Şu anda bu yazıyı muazzam bir orkestra şefinin yönettiği bir konseri dinlerken, konserdeki her detaya hayran olmuş şekilde yazıyorum. Konser salonu da, sanatçılar da öyle eşsiz ki, çıt çıkarmadan tüm duyu organlarımı kullanarak alanda pür dikkat büyülenmiş şekilde gözlemde kaldım uzunca bir süre.
Muazzam ağaçlara, çeşit çeşit kuşlara ve çiçeklere ev sahipliği yapan bir ormandayım.
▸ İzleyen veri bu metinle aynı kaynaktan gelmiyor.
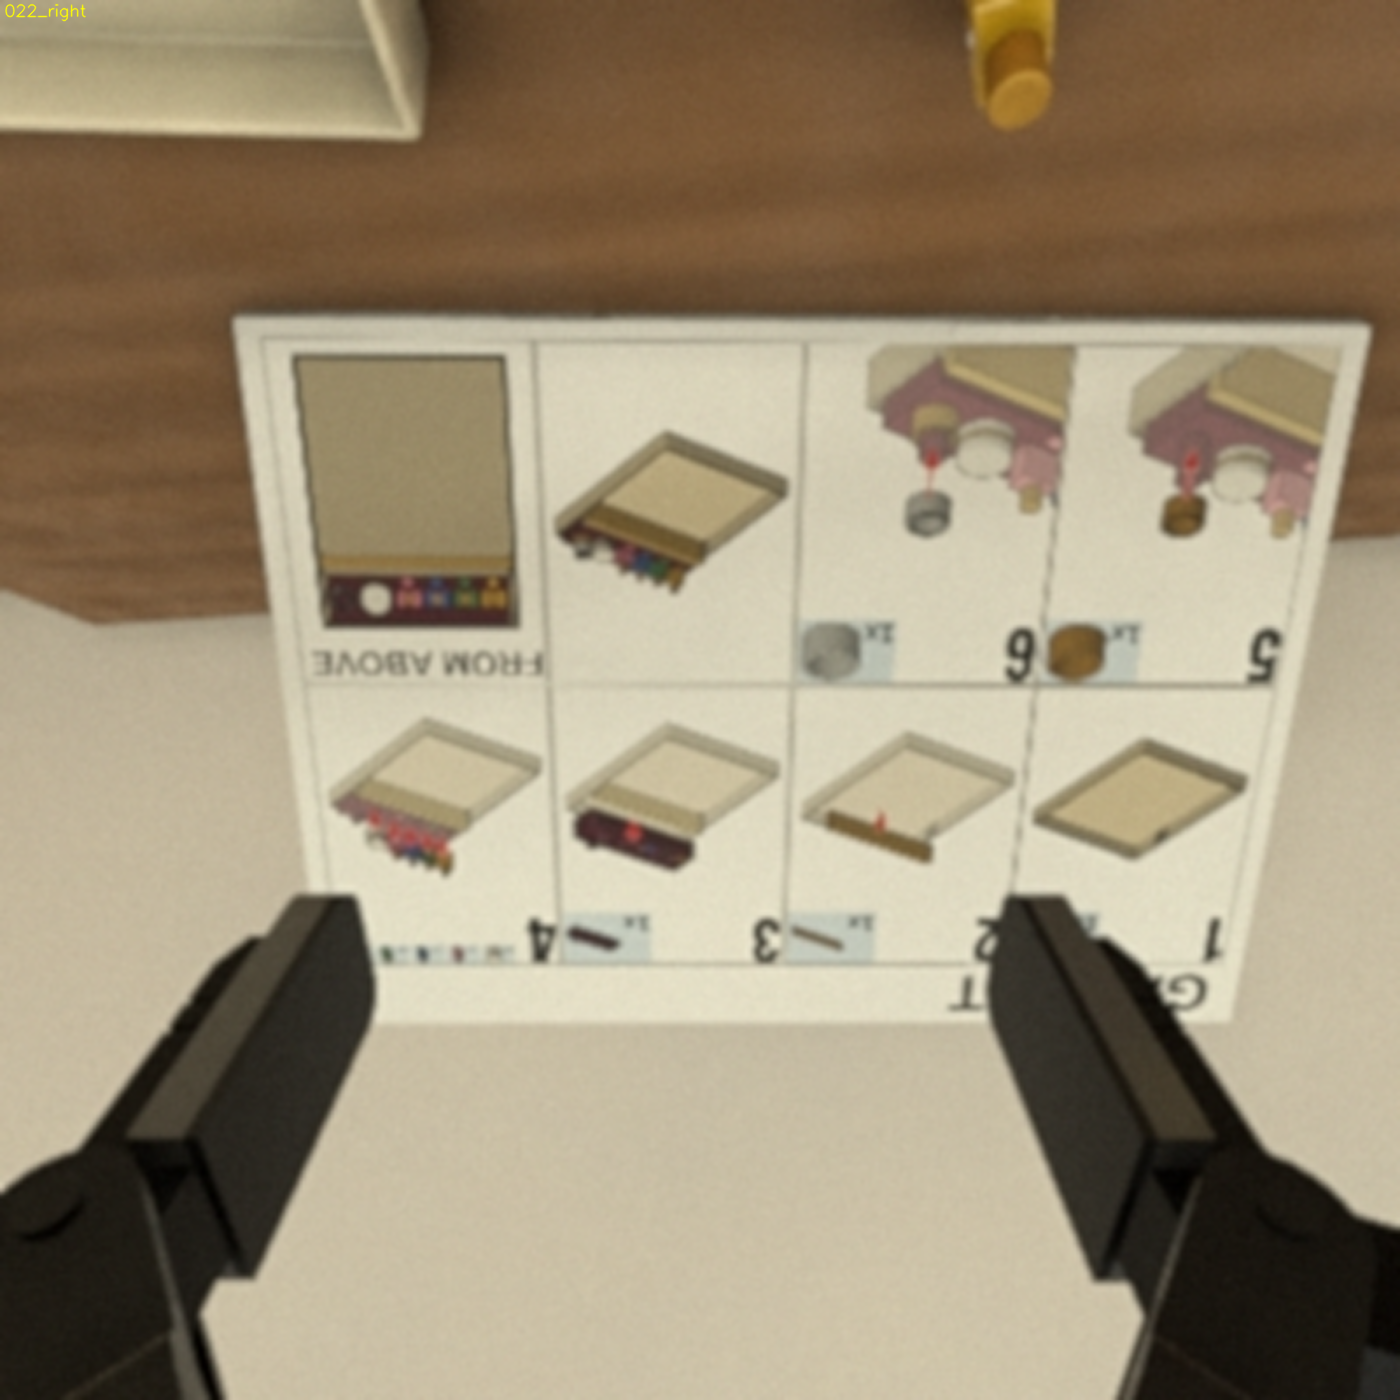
Çiseleyen yağmura, rüzgar eşlik ediyor, kuş cıvıltıları da fonda. Yağmur nedeniyle, çimenlerden yayılan koku ise meditatif bir ortama dönüştürdü tüm ormanı bir anda.
İçimde yükselen huzur duygusu, her şeyin birbirine görünmez ipliklerle nasıl da bağlı olduğu hissi, konseri icra eden her bir sanatçının aynı anda nasıl da hem sıradan hem de biricik olduğunu gözlemlemek….
Tüm bu düzenin içindeki kaos, kaosun içindeki düzen her seferinde beni kendisine aşık ediyor. Laf aramızda, ben buna çocuklumdan beri pek bir aşığım zaten. Uyumsuzluklardaki uyumu, aydınlıktaki karanlığı, varlıkla ki yokluğu, yokluktaki varlığı, zıtlıkların savaşını, zıtlıkların uyumunu aynı anda tuvale koyan bir sanatçı.
Öte yandan her eserinin kalbine bir sır, bir gizem, keşfedilmesi gereken muazzam hazineler serpiştirmiş. Ancak mücevherden anlayabilecek düzeye gelebilecek kadar pişmeyi, arınmayı, hayat denen dergahın içinde gözlemci olabilmeyi başaranlara gösteriyor bu nadide mücevherlerdeki detayları. Öyle sırlı ki kendisi, herkese farklı düzeyde, farklı derinlikte, karşıdakinin hazır olduğu, kabının alabileceği düzeyde açıyor kendisini…
Sırrın içindeki sırrı, her geçen gün daha da görebilmek, farklı katmanlardaki açılımlara vakıf olabilmek dileklerimle… Aşk ve sevgiyle kalın.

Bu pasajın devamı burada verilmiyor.